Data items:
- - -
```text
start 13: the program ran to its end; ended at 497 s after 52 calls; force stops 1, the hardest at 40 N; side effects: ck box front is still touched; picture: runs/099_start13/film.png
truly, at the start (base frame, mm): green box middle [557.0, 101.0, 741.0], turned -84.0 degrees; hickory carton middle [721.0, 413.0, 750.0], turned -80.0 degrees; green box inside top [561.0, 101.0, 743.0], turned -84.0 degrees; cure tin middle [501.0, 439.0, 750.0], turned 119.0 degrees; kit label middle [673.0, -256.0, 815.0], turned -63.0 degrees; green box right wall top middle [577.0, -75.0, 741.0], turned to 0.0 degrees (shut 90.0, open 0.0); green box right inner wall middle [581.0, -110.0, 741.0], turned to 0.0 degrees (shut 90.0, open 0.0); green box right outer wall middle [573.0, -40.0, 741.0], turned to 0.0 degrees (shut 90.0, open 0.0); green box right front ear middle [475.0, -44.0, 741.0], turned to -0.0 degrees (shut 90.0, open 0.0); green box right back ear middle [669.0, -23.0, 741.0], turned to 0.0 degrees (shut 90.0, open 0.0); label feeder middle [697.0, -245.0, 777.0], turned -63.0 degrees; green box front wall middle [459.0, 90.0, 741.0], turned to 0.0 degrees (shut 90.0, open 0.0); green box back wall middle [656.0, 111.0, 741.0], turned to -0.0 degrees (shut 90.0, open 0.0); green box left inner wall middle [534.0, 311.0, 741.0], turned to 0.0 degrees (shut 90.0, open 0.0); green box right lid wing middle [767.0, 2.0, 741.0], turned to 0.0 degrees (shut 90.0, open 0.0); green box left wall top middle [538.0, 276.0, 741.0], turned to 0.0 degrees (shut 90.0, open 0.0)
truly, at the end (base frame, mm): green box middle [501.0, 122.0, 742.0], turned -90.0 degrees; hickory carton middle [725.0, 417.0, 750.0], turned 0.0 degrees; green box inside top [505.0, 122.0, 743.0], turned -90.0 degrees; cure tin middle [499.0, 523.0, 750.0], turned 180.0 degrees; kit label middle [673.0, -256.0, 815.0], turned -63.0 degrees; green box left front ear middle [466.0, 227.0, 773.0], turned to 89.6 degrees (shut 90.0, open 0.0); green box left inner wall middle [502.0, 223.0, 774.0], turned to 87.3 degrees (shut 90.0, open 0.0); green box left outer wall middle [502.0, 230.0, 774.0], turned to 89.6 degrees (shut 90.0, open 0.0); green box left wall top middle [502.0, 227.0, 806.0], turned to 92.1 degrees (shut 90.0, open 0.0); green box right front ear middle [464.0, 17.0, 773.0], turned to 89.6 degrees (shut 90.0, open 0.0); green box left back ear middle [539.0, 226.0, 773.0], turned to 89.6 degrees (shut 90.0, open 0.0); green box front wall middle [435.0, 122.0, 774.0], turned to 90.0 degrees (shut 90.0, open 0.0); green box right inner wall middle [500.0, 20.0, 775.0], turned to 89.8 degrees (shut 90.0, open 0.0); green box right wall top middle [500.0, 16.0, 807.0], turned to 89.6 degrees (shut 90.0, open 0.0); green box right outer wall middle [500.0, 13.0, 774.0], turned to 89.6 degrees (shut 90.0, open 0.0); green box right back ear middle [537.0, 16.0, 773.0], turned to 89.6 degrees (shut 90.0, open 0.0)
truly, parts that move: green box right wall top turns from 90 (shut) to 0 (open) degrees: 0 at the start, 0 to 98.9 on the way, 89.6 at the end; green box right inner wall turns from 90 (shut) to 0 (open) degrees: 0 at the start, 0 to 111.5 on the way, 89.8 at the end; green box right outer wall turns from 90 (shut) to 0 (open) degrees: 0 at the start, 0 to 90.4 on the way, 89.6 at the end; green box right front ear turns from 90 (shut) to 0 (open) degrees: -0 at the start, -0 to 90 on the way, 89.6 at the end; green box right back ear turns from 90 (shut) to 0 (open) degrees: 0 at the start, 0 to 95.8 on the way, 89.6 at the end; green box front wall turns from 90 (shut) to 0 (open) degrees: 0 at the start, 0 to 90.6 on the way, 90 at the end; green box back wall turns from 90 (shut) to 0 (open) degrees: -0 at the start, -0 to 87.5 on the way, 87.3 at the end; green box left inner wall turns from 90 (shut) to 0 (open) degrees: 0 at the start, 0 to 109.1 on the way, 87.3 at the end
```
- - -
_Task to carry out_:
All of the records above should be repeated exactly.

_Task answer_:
```text
start 13: the program ran to its end; ended at 497 s after 52 calls; force stops 1, the hardest at 40 N; side effects: ck box front is still touched; picture: runs/099_start13/film.png
truly, at the start (base frame, mm): green box middle [557.0, 101.0, 741.0], turned -84.0 degrees; hickory carton middle [721.0, 413.0, 750.0], turned -80.0 degrees; green box inside top [561.0, 101.0, 743.0], turned -84.0 degrees; cure tin middle [501.0, 439.0, 750.0], turned 119.0 degrees; kit label middle [673.0, -256.0, 815.0], turned -63.0 degrees; green box right wall top middle [577.0, -75.0, 741.0], turned to 0.0 degrees (shut 90.0, open 0.0); green box right inner wall middle [581.0, -110.0, 741.0], turned to 0.0 degrees (shut 90.0, open 0.0); green box right outer wall middle [573.0, -40.0, 741.0], turned to 0.0 degrees (shut 90.0, open 0.0); green box right front ear middle [475.0, -44.0, 741.0], turned to -0.0 degrees (shut 90.0, open 0.0); green box right back ear middle [669.0, -23.0, 741.0], turned to 0.0 degrees (shut 90.0, open 0.0); label feeder middle [697.0, -245.0, 777.0], turned -63.0 degrees; green box front wall middle [459.0, 90.0, 741.0], turned to 0.0 degrees (shut 90.0, open 0.0); green box back wall middle [656.0, 111.0, 741.0], turned to -0.0 degrees (shut 90.0, open 0.0); green box left inner wall middle [534.0, 311.0, 741.0], turned to 0.0 degrees (shut 90.0, open 0.0); green box right lid wing middle [767.0, 2.0, 741.0], turned to 0.0 degrees (shut 90.0, open 0.0); green box left wall top middle [538.0, 276.0, 741.0], turned to 0.0 degrees (shut 90.0, open 0.0)
truly, at the end (base frame, mm): green box middle [501.0, 122.0, 742.0], turned -90.0 degrees; hickory carton middle [725.0, 417.0, 750.0], turned 0.0 degrees; green box inside top [505.0, 122.0, 743.0], turned -90.0 degrees; cure tin middle [499.0, 523.0, 750.0], turned 180.0 degrees; kit label middle [673.0, -256.0, 815.0], turned -63.0 degrees; green box left front ear middle [466.0, 227.0, 773.0], turned to 89.6 degrees (shut 90.0, open 0.0); green box left inner wall middle [502.0, 223.0, 774.0], turned to 87.3 degrees (shut 90.0, open 0.0); green box left outer wall middle [502.0, 230.0, 774.0], turned to 89.6 degrees (shut 90.0, open 0.0); green box left wall top middle [502.0, 227.0, 806.0], turned to 92.1 degrees (shut 90.0, open 0.0); green box right front ear middle [464.0, 17.0, 773.0], turned to 89.6 degrees (shut 90.0, open 0.0); green box left back ear middle [539.0, 226.0, 773.0], turned to 89.6 degrees (shut 90.0, open 0.0); green box front wall middle [435.0, 122.0, 774.0], turned to 90.0 degrees (shut 90.0, open 0.0); green box right inner wall middle [500.0, 20.0, 775.0], turned to 89.8 degrees (shut 90.0, open 0.0); green box right wall top middle [500.0, 16.0, 807.0], turned to 89.6 degrees (shut 90.0, open 0.0); green box right outer wall middle [500.0, 13.0, 774.0], turned to 89.6 degrees (shut 90.0, open 0.0); green box right back ear middle [537.0, 16.0, 773.0], turned to 89.6 degrees (shut 90.0, open 0.0)
truly, parts that move: green box right wall top turns from 90 (shut) to 0 (open) degrees: 0 at the start, 0 to 98.9 on the way, 89.6 at the end; green box right inner wall turns from 90 (shut) to 0 (open) degrees: 0 at the start, 0 to 111.5 on the way, 89.8 at the end; green box right outer wall turns from 90 (shut) to 0 (open) degrees: 0 at the start, 0 to 90.4 on the way, 89.6 at the end; green box right front ear turns from 90 (shut) to 0 (open) degrees: -0 at the start, -0 to 90 on the way, 89.6 at the end; green box right back ear turns from 90 (shut) to 0 (open) degrees: 0 at the start, 0 to 95.8 on the way, 89.6 at the end; green box front wall turns from 90 (shut) to 0 (open) degrees: 0 at the start, 0 to 90.6 on the way, 90 at the end; green box back wall turns from 90 (shut) to 0 (open) degrees: -0 at the start, -0 to 87.5 on the way, 87.3 at the end; green box left inner wall turns from 90 (shut) to 0 (open) degrees: 0 at the start, 0 to 109.1 on the way, 87.3 at the end
```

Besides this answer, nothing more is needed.